The turtle swallowed a tiny telemetry device – the device then sent information about the turtle’s movements to a computer located in another part of the world. Henceforth:
“More than six hundred years ago, the printing press put the written word into the hands of ordinary people, rescuing the prayers, bypassing the priesthood, and delivering the opportunity for spiritual communion directly into the hands of the prayerful.
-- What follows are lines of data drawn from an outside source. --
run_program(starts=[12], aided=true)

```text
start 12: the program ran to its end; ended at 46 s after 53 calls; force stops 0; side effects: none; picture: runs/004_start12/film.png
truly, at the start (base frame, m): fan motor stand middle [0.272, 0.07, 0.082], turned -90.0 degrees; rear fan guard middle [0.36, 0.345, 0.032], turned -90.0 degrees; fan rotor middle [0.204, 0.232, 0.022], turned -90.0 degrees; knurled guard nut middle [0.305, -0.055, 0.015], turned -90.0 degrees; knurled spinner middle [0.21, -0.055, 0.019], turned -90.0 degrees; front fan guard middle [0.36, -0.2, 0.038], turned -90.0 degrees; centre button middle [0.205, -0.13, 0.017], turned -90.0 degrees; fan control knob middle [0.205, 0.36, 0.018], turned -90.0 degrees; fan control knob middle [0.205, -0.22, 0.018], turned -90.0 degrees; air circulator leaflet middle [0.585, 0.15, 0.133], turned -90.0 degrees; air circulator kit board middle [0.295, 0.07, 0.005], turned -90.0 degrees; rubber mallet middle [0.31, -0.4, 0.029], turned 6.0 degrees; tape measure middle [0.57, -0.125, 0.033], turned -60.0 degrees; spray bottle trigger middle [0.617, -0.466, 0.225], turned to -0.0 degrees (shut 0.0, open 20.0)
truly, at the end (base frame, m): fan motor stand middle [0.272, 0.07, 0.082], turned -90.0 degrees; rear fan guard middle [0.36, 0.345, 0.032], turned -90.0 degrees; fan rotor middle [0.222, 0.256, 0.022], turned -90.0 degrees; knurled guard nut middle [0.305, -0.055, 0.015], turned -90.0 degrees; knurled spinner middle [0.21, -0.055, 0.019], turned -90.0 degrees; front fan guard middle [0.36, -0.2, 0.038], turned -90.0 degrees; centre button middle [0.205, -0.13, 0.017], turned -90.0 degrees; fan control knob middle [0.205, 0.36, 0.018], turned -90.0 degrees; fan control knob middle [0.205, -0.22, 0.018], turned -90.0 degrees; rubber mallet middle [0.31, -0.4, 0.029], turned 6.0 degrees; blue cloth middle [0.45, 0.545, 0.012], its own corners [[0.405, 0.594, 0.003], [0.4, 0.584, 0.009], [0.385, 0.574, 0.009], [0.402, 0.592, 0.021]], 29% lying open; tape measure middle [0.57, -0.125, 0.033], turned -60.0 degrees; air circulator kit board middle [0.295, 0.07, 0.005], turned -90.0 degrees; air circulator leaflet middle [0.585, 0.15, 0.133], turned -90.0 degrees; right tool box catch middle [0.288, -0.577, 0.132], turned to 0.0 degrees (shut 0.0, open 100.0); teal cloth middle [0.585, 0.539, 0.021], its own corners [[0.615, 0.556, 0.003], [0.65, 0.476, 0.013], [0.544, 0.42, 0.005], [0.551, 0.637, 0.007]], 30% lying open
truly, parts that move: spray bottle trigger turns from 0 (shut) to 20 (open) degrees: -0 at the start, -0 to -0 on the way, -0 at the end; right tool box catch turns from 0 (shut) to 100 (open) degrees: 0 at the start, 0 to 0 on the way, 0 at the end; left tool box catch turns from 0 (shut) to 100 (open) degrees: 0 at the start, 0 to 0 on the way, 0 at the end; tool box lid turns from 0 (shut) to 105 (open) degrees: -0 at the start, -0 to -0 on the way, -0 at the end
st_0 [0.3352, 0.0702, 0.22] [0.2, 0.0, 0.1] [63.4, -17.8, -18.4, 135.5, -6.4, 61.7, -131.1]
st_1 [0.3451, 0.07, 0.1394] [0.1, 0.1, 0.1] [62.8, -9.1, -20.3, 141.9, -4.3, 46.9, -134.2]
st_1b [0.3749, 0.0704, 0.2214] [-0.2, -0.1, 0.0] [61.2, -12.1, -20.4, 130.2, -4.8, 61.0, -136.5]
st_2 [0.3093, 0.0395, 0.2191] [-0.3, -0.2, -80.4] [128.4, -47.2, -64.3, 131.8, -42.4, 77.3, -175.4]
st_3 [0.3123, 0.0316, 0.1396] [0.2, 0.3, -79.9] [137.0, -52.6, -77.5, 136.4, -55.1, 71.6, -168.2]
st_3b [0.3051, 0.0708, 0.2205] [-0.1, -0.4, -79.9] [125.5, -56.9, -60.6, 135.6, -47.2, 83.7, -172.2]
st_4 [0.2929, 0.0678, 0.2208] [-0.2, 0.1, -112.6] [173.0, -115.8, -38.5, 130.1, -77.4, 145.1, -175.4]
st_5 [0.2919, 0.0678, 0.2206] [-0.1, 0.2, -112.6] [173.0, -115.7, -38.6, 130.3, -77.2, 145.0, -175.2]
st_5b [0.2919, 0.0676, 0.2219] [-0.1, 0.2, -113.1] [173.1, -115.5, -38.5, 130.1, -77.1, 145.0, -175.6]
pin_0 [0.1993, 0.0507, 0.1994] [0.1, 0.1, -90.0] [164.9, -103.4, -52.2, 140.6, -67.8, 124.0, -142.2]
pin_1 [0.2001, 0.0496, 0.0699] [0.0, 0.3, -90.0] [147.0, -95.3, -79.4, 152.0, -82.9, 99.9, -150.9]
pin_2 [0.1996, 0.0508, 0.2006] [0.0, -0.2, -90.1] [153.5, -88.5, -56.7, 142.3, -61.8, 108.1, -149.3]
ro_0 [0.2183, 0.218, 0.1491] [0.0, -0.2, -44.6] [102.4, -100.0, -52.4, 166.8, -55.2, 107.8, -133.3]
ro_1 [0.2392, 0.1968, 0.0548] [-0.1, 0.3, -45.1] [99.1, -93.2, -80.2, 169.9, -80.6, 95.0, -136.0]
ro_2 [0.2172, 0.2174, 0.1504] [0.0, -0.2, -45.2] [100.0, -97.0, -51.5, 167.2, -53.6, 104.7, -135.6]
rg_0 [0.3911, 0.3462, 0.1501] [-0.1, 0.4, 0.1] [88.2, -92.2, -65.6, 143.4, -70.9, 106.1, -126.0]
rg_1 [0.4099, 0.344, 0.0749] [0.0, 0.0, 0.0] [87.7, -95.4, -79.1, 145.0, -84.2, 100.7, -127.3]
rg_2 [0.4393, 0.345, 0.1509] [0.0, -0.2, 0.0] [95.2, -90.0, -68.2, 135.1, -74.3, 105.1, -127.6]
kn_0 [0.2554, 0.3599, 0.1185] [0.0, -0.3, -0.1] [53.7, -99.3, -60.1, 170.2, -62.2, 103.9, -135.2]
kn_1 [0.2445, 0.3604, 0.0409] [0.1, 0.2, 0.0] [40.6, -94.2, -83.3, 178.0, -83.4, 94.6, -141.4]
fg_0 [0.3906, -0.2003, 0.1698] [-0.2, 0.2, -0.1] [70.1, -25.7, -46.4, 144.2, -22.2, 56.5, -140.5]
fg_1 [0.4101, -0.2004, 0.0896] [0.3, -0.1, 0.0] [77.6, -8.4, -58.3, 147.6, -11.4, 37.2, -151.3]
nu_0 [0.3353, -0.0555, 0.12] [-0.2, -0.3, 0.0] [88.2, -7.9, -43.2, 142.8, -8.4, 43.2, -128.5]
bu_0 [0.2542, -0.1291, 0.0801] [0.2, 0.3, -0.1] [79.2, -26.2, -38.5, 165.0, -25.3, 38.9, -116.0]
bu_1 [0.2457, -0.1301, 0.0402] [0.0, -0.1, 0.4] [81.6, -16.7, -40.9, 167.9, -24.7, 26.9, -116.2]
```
We have come to take for granted that the internet enables an unparalleled diffusion of information, promising more knowledge for more people: a mighty democratizing force that exponentially realizes Gutenberg’s revolution in the lives of billions of individuals.
I concluded a long time ago that Alexander’s Discovery is so simple and persuasive that it masters the remarkable ability to hide itself in plain view.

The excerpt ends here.